Their expertise and massive range of options mean that less than five per cent of the equipment sold comes from “stock” options. That tells us that fitting is just as relevant for average club golfers as it for elite players, as every golfer and their swing is unique and never mass market. Customers regularly come from as far away as Belgium, and no-one is put off by a three-week lead time as nothing is held in stock, and every club needs to be built in the facility’s state-of- the-art workshop.
Unlike most other fitting outlets you can’t take the cost of a fitting session (from £60-£275) from the value of the products you buy, either. They value their time and there simply isn’t enough profit in the equipment to cover the cost of such a detailed fitting session. The guys know they’re 30 per cent more expensive than an off-the-rack option, yet the business has grown 20 per cent in two years and their diaries are not far from capacity.
Putter Fittings
Iron and wedge fittings are popular, but thanks to investing in a new state-of-the-art putter fitting suite recently, flatstick fits now make up 20 per cent of their business. And to make sure putter fitting capabilities are just as good as full-swing sessions, they use a new CAPTO Analysis System, which attaches to the top of a putter’s grip.

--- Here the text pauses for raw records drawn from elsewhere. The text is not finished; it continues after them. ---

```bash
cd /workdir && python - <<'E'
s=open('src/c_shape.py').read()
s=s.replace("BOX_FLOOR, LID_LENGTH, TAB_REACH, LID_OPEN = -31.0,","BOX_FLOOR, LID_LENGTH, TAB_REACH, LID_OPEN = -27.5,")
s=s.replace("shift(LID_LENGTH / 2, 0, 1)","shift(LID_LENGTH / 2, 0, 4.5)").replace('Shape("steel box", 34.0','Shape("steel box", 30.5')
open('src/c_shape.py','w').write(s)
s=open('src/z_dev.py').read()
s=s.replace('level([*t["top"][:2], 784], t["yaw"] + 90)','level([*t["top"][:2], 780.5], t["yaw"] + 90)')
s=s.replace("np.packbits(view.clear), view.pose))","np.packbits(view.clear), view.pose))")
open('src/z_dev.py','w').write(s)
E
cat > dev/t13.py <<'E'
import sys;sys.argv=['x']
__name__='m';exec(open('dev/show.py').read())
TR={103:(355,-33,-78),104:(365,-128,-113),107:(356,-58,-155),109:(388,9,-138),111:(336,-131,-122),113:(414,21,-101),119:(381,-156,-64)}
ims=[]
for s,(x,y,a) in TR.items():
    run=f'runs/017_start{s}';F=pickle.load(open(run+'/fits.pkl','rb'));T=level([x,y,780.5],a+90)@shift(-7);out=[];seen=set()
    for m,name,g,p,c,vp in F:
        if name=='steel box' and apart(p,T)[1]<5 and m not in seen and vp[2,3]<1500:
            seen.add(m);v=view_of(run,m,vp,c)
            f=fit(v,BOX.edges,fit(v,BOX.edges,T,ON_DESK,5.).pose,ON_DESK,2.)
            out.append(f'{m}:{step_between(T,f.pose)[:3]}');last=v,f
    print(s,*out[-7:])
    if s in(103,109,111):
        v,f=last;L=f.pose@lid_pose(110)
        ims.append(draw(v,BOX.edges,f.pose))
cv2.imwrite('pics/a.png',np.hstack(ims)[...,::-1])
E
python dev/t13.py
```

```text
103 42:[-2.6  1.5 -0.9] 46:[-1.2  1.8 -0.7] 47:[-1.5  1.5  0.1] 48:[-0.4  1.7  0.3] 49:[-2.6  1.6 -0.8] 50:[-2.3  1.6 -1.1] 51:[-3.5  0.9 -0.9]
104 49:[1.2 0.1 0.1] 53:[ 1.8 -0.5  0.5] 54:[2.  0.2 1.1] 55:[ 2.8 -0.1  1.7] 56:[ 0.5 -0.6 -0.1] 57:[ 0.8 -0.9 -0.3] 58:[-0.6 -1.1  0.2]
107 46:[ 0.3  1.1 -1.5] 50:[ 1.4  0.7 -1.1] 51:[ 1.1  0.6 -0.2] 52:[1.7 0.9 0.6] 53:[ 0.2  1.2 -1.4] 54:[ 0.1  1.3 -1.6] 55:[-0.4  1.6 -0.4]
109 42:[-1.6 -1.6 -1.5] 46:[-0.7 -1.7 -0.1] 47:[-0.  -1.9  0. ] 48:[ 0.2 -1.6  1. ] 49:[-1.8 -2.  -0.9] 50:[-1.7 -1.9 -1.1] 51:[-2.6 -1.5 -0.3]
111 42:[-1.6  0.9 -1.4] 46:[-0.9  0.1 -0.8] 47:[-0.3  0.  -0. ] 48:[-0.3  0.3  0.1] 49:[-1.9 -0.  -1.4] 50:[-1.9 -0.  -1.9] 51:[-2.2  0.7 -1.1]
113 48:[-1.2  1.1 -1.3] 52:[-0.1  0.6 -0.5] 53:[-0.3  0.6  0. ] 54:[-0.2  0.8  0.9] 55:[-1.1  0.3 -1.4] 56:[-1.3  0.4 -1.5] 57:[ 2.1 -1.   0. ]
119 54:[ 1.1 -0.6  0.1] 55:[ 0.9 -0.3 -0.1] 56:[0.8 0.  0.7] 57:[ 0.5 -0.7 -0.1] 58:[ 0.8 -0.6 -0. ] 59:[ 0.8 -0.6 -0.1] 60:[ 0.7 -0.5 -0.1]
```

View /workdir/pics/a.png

It captures 30 different putting parameters, working at 400 frames per second and is accurate to 0.1 degrees. The data is beamed on to 70-inch TVs so you can see and understand the analysis. And, like the rest of the bag, there’s plenty of choice – 3,000 demo putter head and shaft combinations before factoring in grip choices.
Biomechanics
Many club golfers pay little attention to biomechanics, or only visit a chiropractor when something goes wrong. But Precision Golf see Stuart Robinson (a qualified chiropractor) as a perfect link between a golf coach and physical trainer. For many golfers it means being able to consistently produce the movements they and their coach desire, which can be really difficult to monitor across multiple disciplines which aren’t based under the same roof. Robinson is a scratch player at Walton Heath and St Andrews, so he knows a thing or two about getting the swing in shape.
Coaching
There’d be no point in creating one of the best performance labs in Europe without kitting it out with a first-class coach. Stuart Cartwright is the resident coach at Precision Golf, and he’s a fully qualified PGA pro who’s worked with Steve Webster and Mark Davis on tour and is currently Nick Dougherty’s coach and caddie. Coaching is carried out inside on a TrackMan simulator with 4D motion analysis technology. And, of course, he’s just as dedicated to getting the best out of your game as the fitters, personal trainer and chiropractor.
Personal Training
No modern Tour pro heads for the course nowadays without spending some time in the gym. Club golfers who want to reach their optimum on the course and protect against injuries really should be doing the same. Kate Davey, who’s completed an Ironman race along with other seriously tough endurance challenges, is Precision’s personal trainer, offering nutrition information as well as tailored sessions in the fully equipped gym. Like the rest of the Precision Golf philosophy everything is set up to educate, inspire and help you become the fittest, healthiest version of you.